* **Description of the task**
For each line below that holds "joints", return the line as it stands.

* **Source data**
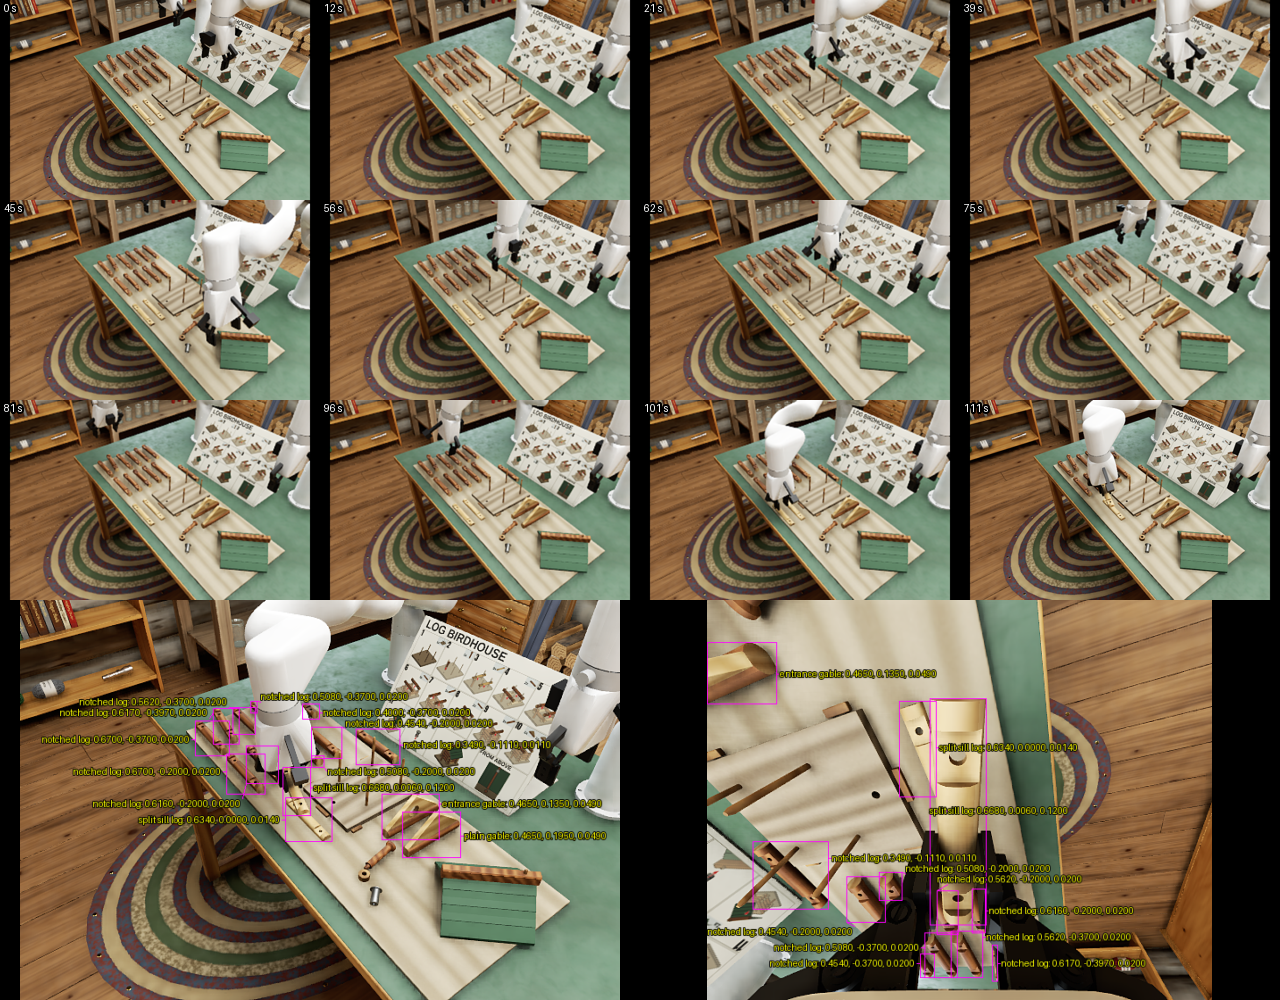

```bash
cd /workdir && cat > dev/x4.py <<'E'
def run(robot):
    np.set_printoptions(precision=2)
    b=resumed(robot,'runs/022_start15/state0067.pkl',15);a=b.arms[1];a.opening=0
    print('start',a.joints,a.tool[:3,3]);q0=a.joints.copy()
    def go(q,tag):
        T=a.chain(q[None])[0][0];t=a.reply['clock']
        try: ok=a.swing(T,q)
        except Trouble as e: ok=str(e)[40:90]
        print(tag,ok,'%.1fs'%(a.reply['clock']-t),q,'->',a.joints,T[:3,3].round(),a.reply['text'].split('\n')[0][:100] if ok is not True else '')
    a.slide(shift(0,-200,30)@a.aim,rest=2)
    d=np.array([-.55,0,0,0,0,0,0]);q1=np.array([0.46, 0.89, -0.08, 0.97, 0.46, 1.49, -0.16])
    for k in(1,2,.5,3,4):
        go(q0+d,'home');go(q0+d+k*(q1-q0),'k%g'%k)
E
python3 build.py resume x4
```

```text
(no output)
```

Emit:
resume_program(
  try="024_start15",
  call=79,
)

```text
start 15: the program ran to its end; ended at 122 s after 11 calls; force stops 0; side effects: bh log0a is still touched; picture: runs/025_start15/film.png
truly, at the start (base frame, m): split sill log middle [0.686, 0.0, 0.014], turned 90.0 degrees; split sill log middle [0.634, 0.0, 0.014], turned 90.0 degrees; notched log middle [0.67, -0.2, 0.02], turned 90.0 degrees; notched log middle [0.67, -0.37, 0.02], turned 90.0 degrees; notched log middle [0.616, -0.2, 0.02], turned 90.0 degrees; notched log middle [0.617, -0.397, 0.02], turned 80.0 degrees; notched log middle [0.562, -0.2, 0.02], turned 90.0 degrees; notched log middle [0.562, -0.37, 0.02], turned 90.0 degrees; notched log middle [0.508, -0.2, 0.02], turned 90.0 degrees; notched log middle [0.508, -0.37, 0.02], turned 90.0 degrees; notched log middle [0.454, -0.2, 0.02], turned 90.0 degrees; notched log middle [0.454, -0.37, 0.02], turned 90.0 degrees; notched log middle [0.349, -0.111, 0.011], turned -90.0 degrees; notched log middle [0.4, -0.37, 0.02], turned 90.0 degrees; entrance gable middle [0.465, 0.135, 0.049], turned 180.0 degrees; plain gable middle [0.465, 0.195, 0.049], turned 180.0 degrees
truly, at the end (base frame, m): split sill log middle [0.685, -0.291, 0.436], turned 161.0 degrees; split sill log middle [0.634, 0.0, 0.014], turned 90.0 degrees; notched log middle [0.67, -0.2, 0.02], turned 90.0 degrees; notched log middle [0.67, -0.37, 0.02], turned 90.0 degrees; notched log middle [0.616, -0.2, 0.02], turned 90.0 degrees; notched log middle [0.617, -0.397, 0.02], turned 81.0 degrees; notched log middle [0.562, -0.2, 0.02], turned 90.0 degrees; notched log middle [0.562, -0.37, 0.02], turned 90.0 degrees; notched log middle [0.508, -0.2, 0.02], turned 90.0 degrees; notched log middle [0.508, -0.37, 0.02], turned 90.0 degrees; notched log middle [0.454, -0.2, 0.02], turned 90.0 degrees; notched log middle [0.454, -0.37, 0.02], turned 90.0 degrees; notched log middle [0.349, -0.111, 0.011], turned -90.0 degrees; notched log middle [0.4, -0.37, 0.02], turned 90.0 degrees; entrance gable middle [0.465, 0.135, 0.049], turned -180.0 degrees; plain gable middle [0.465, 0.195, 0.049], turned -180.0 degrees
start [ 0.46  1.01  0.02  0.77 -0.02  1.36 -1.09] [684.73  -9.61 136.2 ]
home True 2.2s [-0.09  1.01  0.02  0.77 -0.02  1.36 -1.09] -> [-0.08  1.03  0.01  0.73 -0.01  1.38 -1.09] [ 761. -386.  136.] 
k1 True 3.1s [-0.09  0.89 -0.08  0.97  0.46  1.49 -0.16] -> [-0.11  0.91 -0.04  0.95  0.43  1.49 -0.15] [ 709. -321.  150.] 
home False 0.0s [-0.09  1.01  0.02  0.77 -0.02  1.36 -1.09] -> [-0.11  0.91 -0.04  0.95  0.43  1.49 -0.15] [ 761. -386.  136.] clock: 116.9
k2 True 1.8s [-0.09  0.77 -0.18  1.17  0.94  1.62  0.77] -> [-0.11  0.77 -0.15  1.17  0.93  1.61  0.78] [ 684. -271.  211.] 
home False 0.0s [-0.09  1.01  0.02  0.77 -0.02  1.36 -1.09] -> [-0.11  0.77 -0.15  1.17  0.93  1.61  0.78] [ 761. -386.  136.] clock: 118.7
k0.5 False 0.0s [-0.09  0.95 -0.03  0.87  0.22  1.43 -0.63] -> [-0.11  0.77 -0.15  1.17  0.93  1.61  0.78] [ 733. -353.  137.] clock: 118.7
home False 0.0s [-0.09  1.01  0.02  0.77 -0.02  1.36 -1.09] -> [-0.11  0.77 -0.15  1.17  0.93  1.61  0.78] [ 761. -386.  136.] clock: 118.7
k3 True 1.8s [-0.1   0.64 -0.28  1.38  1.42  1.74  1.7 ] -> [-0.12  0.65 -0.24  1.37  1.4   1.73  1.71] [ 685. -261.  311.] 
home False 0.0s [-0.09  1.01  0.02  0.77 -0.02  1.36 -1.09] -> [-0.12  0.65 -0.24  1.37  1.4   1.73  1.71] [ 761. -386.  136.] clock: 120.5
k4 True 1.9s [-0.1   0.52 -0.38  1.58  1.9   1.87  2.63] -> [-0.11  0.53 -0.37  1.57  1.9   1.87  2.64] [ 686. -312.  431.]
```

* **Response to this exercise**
    print('start',a.joints,a.tool[:3,3]);q0=a.joints.copy()
        print(tag,ok,'%.1fs'%(a.reply['clock']-t),q,'->',a.joints,T[:3,3].round(),a.reply['text'].split('\n')[0][:100] if ok is not True else '')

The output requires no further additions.